Ancien directeur général du Service de renseignement financier (Samifin), qui est l’organe de lutte contre le blanchiment de capitaux, et ancien cadre du Bureau indépendant anti-corruption (Bianco), le Premier ministre explique qu’il est difficile de prouver les délits financiers. C’est d’autant plus difficile lorsqu’il s’agit d’appréhender les principaux auteurs ou les principaux bénéficiaires des délits. Il en va de même pour la corruption, où le flagrant délit est souvent nécessaire pour prouver le méfait.

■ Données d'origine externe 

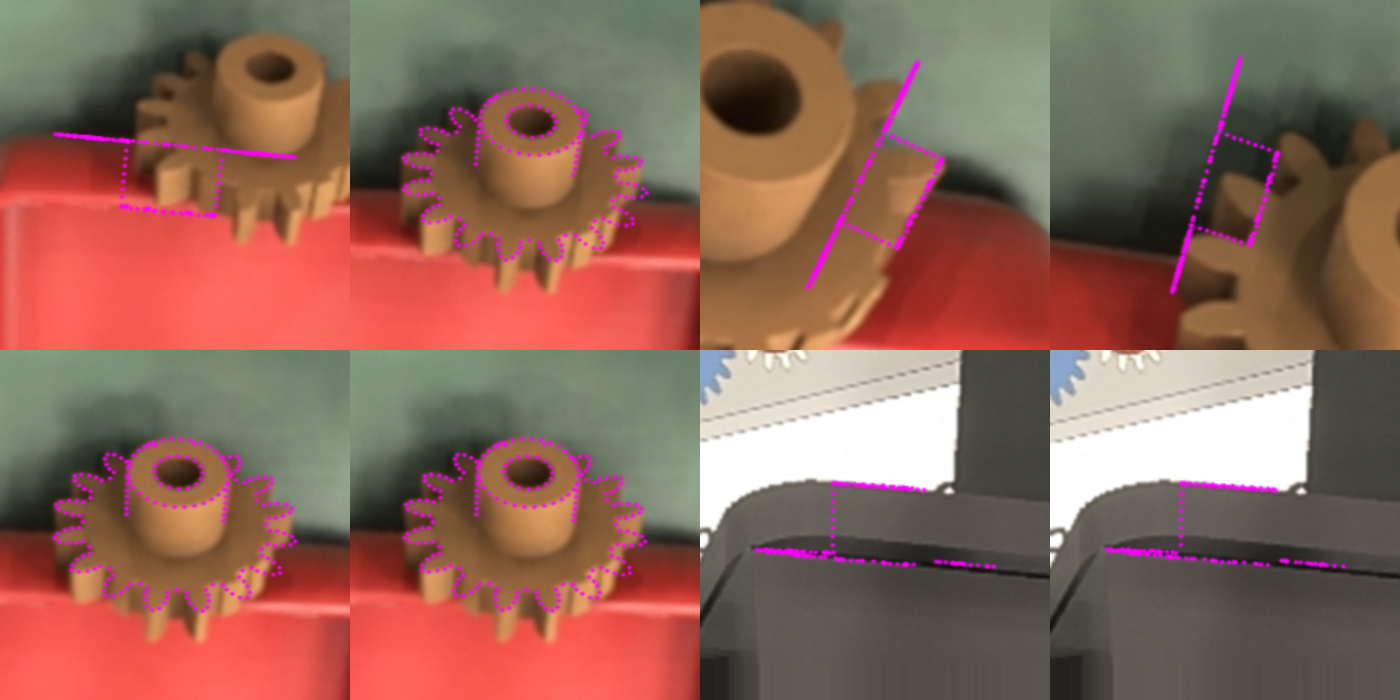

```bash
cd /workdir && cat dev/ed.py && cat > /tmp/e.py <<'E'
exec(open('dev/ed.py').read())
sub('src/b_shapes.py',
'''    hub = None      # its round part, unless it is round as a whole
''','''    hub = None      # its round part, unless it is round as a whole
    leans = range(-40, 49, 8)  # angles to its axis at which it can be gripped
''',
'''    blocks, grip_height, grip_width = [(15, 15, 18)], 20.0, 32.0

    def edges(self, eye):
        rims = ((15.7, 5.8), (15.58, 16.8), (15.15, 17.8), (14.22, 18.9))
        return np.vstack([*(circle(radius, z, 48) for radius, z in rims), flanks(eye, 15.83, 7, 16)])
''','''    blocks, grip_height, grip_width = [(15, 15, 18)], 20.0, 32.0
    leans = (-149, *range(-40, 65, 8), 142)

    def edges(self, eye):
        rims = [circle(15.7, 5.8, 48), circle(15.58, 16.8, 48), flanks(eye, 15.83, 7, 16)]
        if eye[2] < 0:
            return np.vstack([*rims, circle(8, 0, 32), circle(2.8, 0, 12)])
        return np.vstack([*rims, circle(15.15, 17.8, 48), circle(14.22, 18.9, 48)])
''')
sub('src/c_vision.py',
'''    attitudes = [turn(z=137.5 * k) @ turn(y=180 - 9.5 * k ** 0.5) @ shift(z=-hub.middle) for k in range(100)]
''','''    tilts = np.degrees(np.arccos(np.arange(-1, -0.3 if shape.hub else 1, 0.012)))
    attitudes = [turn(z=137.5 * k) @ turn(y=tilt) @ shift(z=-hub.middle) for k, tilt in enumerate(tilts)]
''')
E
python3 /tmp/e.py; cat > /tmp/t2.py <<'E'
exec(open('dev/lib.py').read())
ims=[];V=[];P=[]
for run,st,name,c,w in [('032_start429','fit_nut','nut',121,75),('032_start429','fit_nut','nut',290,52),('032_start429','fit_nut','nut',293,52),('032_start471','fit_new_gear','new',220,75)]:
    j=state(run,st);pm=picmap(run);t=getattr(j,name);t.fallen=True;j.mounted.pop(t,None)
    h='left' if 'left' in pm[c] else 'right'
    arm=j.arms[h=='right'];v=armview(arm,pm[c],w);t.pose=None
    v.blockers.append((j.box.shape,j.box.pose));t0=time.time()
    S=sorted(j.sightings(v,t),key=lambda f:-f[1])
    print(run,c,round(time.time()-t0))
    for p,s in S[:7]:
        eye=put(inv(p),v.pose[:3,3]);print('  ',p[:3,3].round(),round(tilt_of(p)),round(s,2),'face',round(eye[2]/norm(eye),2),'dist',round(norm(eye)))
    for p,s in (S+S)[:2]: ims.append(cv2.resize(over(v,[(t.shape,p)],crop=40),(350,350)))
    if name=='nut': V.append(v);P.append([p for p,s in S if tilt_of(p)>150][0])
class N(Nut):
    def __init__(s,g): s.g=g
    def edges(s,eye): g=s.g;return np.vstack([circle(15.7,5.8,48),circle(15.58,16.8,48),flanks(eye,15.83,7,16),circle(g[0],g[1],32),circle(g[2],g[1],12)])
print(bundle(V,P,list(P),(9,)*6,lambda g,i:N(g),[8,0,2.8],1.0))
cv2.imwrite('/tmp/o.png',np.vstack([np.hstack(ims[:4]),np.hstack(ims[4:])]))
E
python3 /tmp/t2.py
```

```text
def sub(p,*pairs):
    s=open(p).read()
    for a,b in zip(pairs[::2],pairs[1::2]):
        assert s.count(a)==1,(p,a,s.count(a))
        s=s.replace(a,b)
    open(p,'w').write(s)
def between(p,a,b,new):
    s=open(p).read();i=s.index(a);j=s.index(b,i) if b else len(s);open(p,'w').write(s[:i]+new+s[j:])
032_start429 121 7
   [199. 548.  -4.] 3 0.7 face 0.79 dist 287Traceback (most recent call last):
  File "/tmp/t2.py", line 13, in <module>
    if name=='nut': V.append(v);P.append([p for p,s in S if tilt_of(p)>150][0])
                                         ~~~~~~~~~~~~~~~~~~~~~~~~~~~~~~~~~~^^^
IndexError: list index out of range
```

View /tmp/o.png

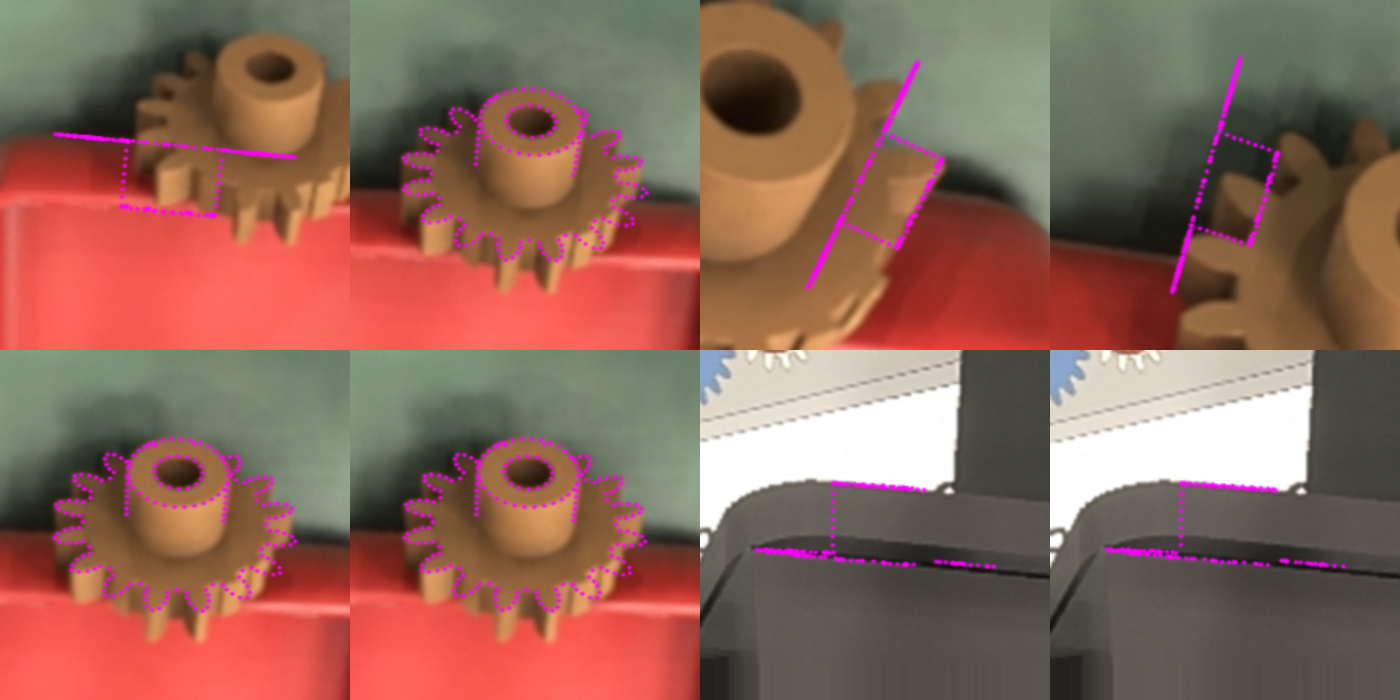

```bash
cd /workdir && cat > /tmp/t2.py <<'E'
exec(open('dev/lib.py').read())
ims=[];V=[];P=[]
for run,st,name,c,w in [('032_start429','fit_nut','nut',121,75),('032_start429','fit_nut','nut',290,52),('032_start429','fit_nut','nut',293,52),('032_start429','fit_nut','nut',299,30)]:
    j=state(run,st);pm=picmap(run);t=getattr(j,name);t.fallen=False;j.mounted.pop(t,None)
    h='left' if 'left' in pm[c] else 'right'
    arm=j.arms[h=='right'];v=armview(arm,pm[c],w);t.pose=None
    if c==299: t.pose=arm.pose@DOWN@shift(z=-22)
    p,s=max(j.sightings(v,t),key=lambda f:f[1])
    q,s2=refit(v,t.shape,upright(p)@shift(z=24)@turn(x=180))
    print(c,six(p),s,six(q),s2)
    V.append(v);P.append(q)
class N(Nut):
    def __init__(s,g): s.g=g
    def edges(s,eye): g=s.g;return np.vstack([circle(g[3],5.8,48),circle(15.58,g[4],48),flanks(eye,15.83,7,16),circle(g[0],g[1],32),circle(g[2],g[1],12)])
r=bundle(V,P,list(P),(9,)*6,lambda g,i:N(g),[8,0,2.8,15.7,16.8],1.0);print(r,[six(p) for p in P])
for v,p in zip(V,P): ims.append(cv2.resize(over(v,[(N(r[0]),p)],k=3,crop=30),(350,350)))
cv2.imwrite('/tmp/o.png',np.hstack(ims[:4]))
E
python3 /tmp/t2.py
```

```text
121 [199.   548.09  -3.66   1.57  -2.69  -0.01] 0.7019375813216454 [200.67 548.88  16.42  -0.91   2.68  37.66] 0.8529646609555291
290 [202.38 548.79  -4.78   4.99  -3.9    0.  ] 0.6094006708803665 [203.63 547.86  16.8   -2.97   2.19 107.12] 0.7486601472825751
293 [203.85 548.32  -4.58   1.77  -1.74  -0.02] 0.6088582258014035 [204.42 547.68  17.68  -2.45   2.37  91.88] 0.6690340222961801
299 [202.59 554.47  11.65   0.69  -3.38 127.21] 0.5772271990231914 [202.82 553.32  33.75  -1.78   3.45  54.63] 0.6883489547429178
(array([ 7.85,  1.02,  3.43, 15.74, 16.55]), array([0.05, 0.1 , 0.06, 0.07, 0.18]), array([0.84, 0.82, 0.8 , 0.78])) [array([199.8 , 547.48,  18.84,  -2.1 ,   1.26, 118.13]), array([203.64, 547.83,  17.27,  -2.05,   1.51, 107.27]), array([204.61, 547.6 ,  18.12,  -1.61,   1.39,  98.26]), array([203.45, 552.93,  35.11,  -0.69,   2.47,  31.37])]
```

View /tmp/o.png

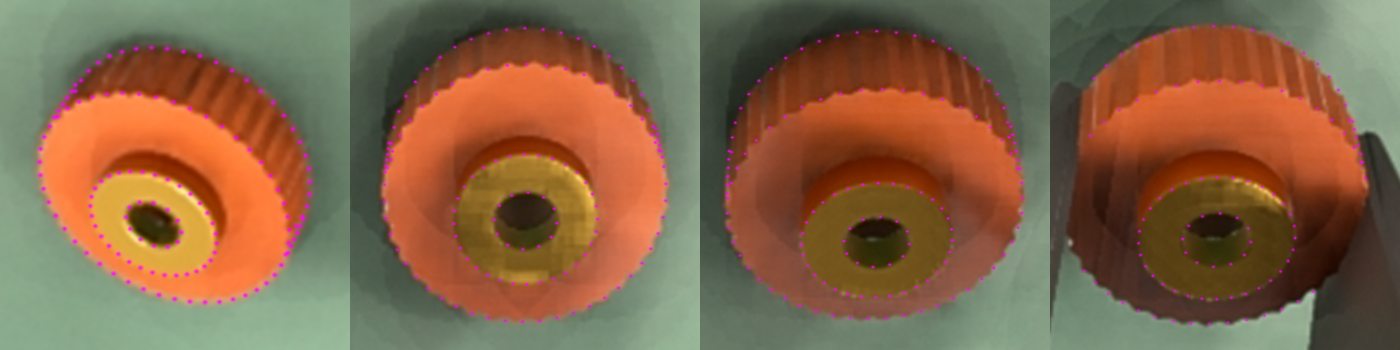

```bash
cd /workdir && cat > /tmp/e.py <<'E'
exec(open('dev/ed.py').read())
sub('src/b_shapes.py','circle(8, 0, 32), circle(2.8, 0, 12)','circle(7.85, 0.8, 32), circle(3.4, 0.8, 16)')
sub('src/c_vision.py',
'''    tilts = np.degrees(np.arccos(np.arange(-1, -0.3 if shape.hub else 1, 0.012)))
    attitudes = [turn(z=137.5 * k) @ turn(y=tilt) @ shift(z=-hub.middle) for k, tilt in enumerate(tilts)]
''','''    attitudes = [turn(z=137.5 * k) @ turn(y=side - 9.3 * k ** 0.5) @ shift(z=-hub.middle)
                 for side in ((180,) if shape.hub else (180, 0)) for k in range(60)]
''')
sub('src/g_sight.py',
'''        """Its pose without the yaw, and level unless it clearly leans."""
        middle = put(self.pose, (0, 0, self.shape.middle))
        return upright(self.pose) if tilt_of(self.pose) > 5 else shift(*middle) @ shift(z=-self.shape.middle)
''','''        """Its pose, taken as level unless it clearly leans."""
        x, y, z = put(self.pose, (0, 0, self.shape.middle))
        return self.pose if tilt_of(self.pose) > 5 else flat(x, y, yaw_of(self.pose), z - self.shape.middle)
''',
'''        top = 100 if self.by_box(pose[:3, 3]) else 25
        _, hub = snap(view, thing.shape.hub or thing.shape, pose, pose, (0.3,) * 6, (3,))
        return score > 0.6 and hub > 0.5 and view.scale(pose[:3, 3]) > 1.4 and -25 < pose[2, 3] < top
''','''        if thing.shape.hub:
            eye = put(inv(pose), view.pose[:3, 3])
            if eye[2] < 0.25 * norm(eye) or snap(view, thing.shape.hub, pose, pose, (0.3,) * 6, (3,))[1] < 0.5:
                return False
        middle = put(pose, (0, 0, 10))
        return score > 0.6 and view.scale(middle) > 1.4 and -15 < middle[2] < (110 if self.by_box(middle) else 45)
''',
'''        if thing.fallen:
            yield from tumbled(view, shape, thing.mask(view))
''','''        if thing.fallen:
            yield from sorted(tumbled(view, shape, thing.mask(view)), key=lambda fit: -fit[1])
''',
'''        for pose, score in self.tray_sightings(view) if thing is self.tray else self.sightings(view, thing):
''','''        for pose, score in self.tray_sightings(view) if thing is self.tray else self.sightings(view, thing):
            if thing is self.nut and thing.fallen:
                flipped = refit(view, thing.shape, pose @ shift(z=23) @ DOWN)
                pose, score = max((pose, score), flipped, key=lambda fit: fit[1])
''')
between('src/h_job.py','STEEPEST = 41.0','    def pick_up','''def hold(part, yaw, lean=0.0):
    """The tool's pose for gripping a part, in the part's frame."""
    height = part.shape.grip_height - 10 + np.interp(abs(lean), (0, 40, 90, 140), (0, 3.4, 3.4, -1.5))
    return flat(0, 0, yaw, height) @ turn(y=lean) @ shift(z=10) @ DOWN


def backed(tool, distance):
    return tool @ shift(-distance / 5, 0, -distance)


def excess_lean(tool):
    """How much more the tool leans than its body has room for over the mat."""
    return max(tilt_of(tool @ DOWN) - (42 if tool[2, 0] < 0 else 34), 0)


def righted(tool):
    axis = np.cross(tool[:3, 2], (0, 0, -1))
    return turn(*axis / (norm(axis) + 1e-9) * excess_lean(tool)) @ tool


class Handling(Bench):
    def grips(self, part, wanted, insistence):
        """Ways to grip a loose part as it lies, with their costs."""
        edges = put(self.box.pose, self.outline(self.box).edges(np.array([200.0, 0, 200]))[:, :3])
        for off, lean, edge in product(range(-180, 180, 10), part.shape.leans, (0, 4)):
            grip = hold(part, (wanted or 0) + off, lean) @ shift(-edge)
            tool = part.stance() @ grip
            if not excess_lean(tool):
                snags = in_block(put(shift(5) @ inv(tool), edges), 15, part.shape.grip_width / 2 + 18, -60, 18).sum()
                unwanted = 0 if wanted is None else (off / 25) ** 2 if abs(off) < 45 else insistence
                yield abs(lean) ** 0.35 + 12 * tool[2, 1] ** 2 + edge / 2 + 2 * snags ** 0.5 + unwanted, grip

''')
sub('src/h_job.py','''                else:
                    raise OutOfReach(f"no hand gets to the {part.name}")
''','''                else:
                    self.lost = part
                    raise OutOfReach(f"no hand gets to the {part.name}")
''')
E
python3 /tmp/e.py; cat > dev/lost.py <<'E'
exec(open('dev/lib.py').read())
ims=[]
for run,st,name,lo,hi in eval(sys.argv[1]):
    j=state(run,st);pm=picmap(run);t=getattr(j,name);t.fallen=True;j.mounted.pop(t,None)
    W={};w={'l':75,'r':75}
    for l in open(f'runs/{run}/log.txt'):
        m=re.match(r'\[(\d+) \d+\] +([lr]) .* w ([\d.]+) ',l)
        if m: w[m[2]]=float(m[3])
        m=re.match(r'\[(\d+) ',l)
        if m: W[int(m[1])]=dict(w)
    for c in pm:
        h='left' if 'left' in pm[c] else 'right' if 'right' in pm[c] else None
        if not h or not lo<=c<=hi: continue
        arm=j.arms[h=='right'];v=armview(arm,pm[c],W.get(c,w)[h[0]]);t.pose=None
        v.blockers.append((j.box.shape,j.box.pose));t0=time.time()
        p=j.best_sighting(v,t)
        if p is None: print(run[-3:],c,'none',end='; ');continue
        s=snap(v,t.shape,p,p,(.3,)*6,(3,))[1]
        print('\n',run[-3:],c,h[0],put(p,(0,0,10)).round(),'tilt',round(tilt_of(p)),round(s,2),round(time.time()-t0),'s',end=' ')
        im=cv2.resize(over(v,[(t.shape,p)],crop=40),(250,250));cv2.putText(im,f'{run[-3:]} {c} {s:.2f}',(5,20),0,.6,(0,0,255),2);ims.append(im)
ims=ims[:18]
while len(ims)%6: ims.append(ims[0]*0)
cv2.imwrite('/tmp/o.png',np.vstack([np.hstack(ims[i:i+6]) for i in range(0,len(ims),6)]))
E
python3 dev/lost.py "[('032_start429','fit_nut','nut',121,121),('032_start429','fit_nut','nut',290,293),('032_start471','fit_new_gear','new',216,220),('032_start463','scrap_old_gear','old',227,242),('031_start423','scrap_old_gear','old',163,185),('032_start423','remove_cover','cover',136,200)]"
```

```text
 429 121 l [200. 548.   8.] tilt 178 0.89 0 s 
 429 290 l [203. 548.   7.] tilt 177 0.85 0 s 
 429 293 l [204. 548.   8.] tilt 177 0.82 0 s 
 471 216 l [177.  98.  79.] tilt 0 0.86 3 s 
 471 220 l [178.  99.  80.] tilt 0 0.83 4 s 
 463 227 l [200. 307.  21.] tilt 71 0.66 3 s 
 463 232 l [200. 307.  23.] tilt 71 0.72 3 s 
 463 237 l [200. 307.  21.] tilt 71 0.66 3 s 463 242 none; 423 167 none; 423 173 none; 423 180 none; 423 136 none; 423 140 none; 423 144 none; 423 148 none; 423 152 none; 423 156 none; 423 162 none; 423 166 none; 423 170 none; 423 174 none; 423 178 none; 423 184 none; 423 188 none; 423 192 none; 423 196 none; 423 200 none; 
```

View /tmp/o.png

En ciblant les biens mal acquis, « il sera plus facile de démanteler les réseaux de malfaiteurs », a affirmé le chef du gouvernement en marge de l’atelier d’Ambohijanaka. Selon les explications, par ailleurs, ériger la lutte contre la corruption en priorité économique nationale implique de reconnaître les préjudices économiques qu’elle cause à l’État.
« La lutte contre la corruption n’est plus seulement une exigence de gouvernance: elle devient désormais un levier central de développement économique, de souveraineté nationale et de restauration de la confiance publique », affirme ainsi le communiqué de la réunion de Mahazoarivo. À cet effet, le Comité de pilotage de la SNLCC a décidé « la mise en place d’équipes mixtes entre les entités anti-corruption pour les dossiers à fort impact économique (…) ».
Selon la missive sur la réunion de vendredi, « le Copil a également mis l’accent sur plusieurs réformes structurelles sensibles, notamment la lutte contre la capture d’État, l’assainissement des marchés publics, la réforme des procédures disciplinaires dans l’administration et la souveraineté numérique de l’État ».